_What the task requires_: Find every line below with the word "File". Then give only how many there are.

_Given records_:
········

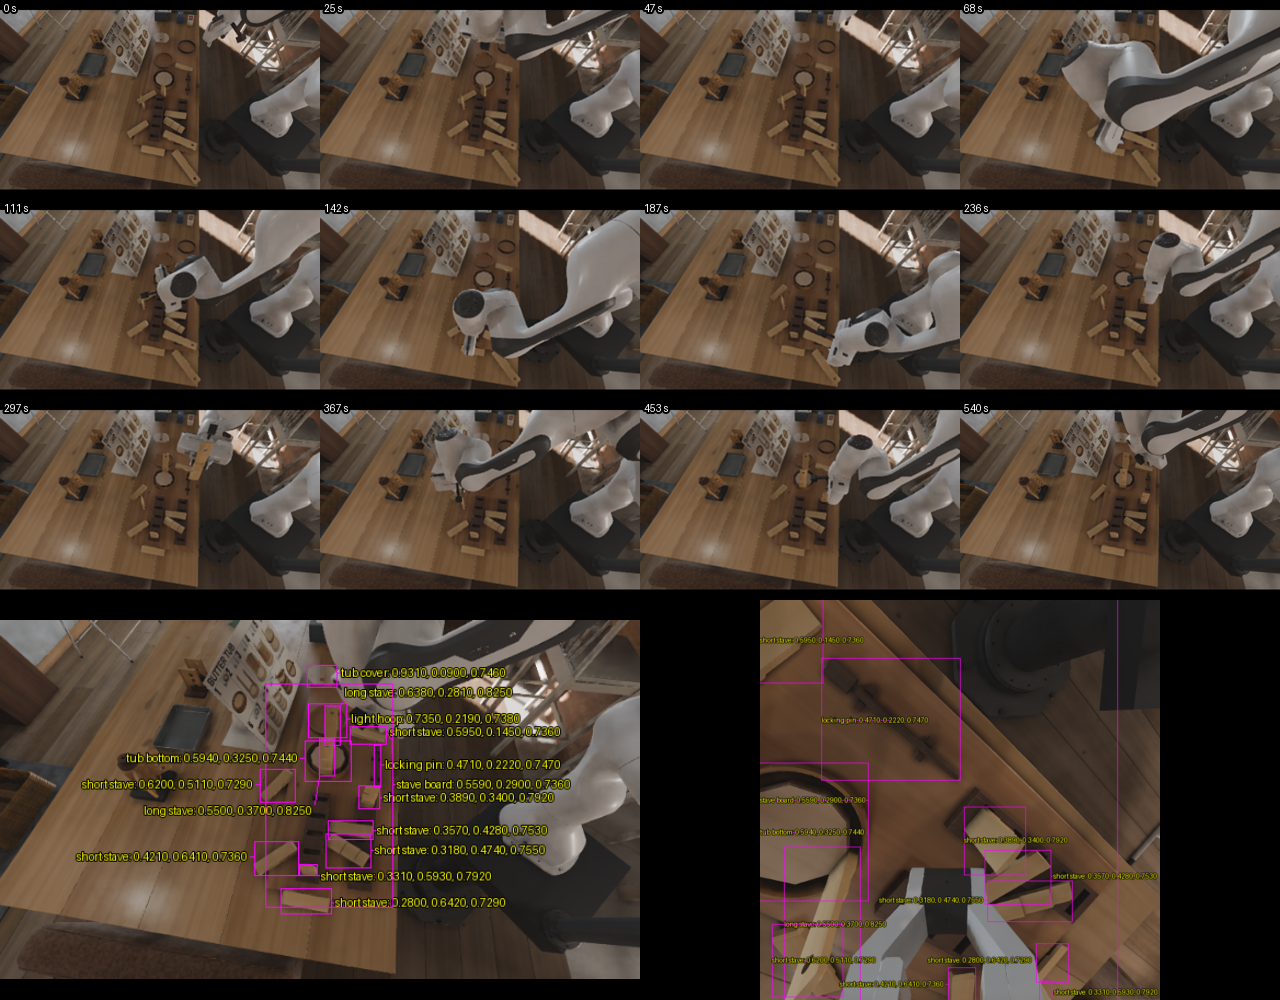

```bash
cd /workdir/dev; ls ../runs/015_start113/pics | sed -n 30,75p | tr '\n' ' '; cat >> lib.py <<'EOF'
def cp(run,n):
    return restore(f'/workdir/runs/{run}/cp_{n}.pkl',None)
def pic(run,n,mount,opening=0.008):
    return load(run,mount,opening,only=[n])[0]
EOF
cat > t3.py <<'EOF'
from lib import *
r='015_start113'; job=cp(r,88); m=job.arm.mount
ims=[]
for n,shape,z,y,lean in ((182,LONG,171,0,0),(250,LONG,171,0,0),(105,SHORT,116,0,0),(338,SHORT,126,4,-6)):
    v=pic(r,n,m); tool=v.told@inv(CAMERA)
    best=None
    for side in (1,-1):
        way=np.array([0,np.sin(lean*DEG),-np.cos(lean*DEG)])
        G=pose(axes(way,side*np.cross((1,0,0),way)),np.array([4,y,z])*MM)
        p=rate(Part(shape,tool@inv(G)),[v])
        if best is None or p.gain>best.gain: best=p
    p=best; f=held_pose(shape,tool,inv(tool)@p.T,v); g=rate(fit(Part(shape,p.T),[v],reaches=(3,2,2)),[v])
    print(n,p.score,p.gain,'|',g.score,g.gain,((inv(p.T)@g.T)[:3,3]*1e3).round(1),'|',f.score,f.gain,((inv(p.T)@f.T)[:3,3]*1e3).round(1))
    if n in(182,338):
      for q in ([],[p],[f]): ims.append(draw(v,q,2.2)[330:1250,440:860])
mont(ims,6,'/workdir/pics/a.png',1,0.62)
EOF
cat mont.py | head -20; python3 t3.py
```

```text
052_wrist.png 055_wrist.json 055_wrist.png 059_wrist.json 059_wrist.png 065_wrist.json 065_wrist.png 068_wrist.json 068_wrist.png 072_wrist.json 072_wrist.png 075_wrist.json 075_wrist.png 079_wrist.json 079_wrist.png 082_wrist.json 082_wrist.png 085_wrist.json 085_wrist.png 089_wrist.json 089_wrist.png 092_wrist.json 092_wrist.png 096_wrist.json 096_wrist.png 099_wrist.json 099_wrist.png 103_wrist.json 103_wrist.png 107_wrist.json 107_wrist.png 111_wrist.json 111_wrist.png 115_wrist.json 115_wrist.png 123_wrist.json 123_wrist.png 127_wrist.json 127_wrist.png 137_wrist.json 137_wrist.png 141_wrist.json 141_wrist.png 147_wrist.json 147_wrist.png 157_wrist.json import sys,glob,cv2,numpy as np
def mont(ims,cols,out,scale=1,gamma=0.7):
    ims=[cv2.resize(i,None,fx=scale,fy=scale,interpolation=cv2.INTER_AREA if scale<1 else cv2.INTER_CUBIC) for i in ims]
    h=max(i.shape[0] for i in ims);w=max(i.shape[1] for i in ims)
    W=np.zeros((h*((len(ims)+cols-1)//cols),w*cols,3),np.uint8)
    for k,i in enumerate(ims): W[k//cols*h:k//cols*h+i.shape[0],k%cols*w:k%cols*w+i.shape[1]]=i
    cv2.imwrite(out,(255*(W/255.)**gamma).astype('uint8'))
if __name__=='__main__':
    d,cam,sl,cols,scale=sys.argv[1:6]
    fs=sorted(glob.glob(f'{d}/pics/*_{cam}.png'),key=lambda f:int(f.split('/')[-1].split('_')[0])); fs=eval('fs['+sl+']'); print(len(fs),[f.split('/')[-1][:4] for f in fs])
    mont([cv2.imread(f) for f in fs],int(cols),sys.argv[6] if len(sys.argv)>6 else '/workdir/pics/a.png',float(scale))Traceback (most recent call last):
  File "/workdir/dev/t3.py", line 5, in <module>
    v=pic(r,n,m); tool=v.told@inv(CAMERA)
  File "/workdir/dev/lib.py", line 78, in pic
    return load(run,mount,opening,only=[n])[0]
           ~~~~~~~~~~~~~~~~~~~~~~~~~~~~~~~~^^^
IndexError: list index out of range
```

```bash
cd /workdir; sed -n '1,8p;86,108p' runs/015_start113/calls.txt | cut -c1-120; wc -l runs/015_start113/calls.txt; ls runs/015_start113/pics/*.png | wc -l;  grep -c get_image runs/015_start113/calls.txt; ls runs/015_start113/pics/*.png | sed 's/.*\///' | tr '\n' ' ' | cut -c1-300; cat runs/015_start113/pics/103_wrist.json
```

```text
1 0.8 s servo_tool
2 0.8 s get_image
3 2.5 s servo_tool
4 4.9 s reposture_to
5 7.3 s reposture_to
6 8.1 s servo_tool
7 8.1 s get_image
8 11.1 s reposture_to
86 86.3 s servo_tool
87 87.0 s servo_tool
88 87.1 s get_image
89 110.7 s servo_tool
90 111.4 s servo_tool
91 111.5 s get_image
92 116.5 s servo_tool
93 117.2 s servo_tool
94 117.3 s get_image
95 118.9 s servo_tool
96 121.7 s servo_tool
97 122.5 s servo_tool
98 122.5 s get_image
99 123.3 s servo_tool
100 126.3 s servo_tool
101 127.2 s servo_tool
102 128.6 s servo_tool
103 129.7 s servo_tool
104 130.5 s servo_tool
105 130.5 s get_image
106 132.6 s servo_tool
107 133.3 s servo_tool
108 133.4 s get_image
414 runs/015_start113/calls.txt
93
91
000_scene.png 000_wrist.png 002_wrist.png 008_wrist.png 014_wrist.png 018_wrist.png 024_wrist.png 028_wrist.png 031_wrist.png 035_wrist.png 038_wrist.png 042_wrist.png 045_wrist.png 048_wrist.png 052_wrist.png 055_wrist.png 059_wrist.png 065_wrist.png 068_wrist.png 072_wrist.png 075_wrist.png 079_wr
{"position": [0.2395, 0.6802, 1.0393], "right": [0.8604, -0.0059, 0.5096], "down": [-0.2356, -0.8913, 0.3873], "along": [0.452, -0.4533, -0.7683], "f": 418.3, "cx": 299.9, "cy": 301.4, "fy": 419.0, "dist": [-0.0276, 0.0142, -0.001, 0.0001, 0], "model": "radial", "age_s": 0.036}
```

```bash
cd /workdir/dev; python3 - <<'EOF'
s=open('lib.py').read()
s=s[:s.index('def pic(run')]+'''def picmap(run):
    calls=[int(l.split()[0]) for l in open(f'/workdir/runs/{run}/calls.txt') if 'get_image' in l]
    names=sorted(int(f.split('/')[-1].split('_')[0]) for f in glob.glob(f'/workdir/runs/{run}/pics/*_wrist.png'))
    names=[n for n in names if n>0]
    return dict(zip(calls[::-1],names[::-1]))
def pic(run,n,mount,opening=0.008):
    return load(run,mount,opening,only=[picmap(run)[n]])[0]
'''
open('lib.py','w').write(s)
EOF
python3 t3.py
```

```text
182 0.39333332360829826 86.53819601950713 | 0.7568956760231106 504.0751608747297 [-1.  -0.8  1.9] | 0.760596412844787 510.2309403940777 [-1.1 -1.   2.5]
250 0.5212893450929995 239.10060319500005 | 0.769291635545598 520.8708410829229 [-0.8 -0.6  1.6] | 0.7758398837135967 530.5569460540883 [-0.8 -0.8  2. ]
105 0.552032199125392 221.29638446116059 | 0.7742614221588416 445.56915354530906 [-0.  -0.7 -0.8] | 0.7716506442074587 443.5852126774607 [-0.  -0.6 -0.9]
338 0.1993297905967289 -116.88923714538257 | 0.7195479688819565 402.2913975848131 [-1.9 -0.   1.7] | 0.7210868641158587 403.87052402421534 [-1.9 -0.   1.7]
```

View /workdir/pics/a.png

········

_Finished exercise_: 2